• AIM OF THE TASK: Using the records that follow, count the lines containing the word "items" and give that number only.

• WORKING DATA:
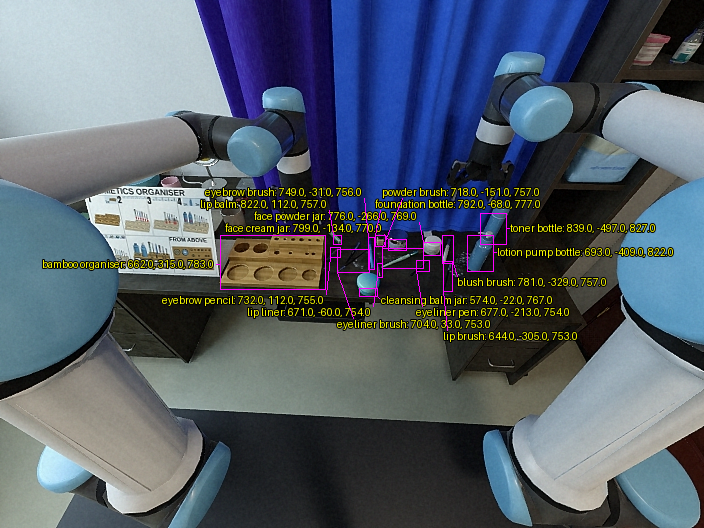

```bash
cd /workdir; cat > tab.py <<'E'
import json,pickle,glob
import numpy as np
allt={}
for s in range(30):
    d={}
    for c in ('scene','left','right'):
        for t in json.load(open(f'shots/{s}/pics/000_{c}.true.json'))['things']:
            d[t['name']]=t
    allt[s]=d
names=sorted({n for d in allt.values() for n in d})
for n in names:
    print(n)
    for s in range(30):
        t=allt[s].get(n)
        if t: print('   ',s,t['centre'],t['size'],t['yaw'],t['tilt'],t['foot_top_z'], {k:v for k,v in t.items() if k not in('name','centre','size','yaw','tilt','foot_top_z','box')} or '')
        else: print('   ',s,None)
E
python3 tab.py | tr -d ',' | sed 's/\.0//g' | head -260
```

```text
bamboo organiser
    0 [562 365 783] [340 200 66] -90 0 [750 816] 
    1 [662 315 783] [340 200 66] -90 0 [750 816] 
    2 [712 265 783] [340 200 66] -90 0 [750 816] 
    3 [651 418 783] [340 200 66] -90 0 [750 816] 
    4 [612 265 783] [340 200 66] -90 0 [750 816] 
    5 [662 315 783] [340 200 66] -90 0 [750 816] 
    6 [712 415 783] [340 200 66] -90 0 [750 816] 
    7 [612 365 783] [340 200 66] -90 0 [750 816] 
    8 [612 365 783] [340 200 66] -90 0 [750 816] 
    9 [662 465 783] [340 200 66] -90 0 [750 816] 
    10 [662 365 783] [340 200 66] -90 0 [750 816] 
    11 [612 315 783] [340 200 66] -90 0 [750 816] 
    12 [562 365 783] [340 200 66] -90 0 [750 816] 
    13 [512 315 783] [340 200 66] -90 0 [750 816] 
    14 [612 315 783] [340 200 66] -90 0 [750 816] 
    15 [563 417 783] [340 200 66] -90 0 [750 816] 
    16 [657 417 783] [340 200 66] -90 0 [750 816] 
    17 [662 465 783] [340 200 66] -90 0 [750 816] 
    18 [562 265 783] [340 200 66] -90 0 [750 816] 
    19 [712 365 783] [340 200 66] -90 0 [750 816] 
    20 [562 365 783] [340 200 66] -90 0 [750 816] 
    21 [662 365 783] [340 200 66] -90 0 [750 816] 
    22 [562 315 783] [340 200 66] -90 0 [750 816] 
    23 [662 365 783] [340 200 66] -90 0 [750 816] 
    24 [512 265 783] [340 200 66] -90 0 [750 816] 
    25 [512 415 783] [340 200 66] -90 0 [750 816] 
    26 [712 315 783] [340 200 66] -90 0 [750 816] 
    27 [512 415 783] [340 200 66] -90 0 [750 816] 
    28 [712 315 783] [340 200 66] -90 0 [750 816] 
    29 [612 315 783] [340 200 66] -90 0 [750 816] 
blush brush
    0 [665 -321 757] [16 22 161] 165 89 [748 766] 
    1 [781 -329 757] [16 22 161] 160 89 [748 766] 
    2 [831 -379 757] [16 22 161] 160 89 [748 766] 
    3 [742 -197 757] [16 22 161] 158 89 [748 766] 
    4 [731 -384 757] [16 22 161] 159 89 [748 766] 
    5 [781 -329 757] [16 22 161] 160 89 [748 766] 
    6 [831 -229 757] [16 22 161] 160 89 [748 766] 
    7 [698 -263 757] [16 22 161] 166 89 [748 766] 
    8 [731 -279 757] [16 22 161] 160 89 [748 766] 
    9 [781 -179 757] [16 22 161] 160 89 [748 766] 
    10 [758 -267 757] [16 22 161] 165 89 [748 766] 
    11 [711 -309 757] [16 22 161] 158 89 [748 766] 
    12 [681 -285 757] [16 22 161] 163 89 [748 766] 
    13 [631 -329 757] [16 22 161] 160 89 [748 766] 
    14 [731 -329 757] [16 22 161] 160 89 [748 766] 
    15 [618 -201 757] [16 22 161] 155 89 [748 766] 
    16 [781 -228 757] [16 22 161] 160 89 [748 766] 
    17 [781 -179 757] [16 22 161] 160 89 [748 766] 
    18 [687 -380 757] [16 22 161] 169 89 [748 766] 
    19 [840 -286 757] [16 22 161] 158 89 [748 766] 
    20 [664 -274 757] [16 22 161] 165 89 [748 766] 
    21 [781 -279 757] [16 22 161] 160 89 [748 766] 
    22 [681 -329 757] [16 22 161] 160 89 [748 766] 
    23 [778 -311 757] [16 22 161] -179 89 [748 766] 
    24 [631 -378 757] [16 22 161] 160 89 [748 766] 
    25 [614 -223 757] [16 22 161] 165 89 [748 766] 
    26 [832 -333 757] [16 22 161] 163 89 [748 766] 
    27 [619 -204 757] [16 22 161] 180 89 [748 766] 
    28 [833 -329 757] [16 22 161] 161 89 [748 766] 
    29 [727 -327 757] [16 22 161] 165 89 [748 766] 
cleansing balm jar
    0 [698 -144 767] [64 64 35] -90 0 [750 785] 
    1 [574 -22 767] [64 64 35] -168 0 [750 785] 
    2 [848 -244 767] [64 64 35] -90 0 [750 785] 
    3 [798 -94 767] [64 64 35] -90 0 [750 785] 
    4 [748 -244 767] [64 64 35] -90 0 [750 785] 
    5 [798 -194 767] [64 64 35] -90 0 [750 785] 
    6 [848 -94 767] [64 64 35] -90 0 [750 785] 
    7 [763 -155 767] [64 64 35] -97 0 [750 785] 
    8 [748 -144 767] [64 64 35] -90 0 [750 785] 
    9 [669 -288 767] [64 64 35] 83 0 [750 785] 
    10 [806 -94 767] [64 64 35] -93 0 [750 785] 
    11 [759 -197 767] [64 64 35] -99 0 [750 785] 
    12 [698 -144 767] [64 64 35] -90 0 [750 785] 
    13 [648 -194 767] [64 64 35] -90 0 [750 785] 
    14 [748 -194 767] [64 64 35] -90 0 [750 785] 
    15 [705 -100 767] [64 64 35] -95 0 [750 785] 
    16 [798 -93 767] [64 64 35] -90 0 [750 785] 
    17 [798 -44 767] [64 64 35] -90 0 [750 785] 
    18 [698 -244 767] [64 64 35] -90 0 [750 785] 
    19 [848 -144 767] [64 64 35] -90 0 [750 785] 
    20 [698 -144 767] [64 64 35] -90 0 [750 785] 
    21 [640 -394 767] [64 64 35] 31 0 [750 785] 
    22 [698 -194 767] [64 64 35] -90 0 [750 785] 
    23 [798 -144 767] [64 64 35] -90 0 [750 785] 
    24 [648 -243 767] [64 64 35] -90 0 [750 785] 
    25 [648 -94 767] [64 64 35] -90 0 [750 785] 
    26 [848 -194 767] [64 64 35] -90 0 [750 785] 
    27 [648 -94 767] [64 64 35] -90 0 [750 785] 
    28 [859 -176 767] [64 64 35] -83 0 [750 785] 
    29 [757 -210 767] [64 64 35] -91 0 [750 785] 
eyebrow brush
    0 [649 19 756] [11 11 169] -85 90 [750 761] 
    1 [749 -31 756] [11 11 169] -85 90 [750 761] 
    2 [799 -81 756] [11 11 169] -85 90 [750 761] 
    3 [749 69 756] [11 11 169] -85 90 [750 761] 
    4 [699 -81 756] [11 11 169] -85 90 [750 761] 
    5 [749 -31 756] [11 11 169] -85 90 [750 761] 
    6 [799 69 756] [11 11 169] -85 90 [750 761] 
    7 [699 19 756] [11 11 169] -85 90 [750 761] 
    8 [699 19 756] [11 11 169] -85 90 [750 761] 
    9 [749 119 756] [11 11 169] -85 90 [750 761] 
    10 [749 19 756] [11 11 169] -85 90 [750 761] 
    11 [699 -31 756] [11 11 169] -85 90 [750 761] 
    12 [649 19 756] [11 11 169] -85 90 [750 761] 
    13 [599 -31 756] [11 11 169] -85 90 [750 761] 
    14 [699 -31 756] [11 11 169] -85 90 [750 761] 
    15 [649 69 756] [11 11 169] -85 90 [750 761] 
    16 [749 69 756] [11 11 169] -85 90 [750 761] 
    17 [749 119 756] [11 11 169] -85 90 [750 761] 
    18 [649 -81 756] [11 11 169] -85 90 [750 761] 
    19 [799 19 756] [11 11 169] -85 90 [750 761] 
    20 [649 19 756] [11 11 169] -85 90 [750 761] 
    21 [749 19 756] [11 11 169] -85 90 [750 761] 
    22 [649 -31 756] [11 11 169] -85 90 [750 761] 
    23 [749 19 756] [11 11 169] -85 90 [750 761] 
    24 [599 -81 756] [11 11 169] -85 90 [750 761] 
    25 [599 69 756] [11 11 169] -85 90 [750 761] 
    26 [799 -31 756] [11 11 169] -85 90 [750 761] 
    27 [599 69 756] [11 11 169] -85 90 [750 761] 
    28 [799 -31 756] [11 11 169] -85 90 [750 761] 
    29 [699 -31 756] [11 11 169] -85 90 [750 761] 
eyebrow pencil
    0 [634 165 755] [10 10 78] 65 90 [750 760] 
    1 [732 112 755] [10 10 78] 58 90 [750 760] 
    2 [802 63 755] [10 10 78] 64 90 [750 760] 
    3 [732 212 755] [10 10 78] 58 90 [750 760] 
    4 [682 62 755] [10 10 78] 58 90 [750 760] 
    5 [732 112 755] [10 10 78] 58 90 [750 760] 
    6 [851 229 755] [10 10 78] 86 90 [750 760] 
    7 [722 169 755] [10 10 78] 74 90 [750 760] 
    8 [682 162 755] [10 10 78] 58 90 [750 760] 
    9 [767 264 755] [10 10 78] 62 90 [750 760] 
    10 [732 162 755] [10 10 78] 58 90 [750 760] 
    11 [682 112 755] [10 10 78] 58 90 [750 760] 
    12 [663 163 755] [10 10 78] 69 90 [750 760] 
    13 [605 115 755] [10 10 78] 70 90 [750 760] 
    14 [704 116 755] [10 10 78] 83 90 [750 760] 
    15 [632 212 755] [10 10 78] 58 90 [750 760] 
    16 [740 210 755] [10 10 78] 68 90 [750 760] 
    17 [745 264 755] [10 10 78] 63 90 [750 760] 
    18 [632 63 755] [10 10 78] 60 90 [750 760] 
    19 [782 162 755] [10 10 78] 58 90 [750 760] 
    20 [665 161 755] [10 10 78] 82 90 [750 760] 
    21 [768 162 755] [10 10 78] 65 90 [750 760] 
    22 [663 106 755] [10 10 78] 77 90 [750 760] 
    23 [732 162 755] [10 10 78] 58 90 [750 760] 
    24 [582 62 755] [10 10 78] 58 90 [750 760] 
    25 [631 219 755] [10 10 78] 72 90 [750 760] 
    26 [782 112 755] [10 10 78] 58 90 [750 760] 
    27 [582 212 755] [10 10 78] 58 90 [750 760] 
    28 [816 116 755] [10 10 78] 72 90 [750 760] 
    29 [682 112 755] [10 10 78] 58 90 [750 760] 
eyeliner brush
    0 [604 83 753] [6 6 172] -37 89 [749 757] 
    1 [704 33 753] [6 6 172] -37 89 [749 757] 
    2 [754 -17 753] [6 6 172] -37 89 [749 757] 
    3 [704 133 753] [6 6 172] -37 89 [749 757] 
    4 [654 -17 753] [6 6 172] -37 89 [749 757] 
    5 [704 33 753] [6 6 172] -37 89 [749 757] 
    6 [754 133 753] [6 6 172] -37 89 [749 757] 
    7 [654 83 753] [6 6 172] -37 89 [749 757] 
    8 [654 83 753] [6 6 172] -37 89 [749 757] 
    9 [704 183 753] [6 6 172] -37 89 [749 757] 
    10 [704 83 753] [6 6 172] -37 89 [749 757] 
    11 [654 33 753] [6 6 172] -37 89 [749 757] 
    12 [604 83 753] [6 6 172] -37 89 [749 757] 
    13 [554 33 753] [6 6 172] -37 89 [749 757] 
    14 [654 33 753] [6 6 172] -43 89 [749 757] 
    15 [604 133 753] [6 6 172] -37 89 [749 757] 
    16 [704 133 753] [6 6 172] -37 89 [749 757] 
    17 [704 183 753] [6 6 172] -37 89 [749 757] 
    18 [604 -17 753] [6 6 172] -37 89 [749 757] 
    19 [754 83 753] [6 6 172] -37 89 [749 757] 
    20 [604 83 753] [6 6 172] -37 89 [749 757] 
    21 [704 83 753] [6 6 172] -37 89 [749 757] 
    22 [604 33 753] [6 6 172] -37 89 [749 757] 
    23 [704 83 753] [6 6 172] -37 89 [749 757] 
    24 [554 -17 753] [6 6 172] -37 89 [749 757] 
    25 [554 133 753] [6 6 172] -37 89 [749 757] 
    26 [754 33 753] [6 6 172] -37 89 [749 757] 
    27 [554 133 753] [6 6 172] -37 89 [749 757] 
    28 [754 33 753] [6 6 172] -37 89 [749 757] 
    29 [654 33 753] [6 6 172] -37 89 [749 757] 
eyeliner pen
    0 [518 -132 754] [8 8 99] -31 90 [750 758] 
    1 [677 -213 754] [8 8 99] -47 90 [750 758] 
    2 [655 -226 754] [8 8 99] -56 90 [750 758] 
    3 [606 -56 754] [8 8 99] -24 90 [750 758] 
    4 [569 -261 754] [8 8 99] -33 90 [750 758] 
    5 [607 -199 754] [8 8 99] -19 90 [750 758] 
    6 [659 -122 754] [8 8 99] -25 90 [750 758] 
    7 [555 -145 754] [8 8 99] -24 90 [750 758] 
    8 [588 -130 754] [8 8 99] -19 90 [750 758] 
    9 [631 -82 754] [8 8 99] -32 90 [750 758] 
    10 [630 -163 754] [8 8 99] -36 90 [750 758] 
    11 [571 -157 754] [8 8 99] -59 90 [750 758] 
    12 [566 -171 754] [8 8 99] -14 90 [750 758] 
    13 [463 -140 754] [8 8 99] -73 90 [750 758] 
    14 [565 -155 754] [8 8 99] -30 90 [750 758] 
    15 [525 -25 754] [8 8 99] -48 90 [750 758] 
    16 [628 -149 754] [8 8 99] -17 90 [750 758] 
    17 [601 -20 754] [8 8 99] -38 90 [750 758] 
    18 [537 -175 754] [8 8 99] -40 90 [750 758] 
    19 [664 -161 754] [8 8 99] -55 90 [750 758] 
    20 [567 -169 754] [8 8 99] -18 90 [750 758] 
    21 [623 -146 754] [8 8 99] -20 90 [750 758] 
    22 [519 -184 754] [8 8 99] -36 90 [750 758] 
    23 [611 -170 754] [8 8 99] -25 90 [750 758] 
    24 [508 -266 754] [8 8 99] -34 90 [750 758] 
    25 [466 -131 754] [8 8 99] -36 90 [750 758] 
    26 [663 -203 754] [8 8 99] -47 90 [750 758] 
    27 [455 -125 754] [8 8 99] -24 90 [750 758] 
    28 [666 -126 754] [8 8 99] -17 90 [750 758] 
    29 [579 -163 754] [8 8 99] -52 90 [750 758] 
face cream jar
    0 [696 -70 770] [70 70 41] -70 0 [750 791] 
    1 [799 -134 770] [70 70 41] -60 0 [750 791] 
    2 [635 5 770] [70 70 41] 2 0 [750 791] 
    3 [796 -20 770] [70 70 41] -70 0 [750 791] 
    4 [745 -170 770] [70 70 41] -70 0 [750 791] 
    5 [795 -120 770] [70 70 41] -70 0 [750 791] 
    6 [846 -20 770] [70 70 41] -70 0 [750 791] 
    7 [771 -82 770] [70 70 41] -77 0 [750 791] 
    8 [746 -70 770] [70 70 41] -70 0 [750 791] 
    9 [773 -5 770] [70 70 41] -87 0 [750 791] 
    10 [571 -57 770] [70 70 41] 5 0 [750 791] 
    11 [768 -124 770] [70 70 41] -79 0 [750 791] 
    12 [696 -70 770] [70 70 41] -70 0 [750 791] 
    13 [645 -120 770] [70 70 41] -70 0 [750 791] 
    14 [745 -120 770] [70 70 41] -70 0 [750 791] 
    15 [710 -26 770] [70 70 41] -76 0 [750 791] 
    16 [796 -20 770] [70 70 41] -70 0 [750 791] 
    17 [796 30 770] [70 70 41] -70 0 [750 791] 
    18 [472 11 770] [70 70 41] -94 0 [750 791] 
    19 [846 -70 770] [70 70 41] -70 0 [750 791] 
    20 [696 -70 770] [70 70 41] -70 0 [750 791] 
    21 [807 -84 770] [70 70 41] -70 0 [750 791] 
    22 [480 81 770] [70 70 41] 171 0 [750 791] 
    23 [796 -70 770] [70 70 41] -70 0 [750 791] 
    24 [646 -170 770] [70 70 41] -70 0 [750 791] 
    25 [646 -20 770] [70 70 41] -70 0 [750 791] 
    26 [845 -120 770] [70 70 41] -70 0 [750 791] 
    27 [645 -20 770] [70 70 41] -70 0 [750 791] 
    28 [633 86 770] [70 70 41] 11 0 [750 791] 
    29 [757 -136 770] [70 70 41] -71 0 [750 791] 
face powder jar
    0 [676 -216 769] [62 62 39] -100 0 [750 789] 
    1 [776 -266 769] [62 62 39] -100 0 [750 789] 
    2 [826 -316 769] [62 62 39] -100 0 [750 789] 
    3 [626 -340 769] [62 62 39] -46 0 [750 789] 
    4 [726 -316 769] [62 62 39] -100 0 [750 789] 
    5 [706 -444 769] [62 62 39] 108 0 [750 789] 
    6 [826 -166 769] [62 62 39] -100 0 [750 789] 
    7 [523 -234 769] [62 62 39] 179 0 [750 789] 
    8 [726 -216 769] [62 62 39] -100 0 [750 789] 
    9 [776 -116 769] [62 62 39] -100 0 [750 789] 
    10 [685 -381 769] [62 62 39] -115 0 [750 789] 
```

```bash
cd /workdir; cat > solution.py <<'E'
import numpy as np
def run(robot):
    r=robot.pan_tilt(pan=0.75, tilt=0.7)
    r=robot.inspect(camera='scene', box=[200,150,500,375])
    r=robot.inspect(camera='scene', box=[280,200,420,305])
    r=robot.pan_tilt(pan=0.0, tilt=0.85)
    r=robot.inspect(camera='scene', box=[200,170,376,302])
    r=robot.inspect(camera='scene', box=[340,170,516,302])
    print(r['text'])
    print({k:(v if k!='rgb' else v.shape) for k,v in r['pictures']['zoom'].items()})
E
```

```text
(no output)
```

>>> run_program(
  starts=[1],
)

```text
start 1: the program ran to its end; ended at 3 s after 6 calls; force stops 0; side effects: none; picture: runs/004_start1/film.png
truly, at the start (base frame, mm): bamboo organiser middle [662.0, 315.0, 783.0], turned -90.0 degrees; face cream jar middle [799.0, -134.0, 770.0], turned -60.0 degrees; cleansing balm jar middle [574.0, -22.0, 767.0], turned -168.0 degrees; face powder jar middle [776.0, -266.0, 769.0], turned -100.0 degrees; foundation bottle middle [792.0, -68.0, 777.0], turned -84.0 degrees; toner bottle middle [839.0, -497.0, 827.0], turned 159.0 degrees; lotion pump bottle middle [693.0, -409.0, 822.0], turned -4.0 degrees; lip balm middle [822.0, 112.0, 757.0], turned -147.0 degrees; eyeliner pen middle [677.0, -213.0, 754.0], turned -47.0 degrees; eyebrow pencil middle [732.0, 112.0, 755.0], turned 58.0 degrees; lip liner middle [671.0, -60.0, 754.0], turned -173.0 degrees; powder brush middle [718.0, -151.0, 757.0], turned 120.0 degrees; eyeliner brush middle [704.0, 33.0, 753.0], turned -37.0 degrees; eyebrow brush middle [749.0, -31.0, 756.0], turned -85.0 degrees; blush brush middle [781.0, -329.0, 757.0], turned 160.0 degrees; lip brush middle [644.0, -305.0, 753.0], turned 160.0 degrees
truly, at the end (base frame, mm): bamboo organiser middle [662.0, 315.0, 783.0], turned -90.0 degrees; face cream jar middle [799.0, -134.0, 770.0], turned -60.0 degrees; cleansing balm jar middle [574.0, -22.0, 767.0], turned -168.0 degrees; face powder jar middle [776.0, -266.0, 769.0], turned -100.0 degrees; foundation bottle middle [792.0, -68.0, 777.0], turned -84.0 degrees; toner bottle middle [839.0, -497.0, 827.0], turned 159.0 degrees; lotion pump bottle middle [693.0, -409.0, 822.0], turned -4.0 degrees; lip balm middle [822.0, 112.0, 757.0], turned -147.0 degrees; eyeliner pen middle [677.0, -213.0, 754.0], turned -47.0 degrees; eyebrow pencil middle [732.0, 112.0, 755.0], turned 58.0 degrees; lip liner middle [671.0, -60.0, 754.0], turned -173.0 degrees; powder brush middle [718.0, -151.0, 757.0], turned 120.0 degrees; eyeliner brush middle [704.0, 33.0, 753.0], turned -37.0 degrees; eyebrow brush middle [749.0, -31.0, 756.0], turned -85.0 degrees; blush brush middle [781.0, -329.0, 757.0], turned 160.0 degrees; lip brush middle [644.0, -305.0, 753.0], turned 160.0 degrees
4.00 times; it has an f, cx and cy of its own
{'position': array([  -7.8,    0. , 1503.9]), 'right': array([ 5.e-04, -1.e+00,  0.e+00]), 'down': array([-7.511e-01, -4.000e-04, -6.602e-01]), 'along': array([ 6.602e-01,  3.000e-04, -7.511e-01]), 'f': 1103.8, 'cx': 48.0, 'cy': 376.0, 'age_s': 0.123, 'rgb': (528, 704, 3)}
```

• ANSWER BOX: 2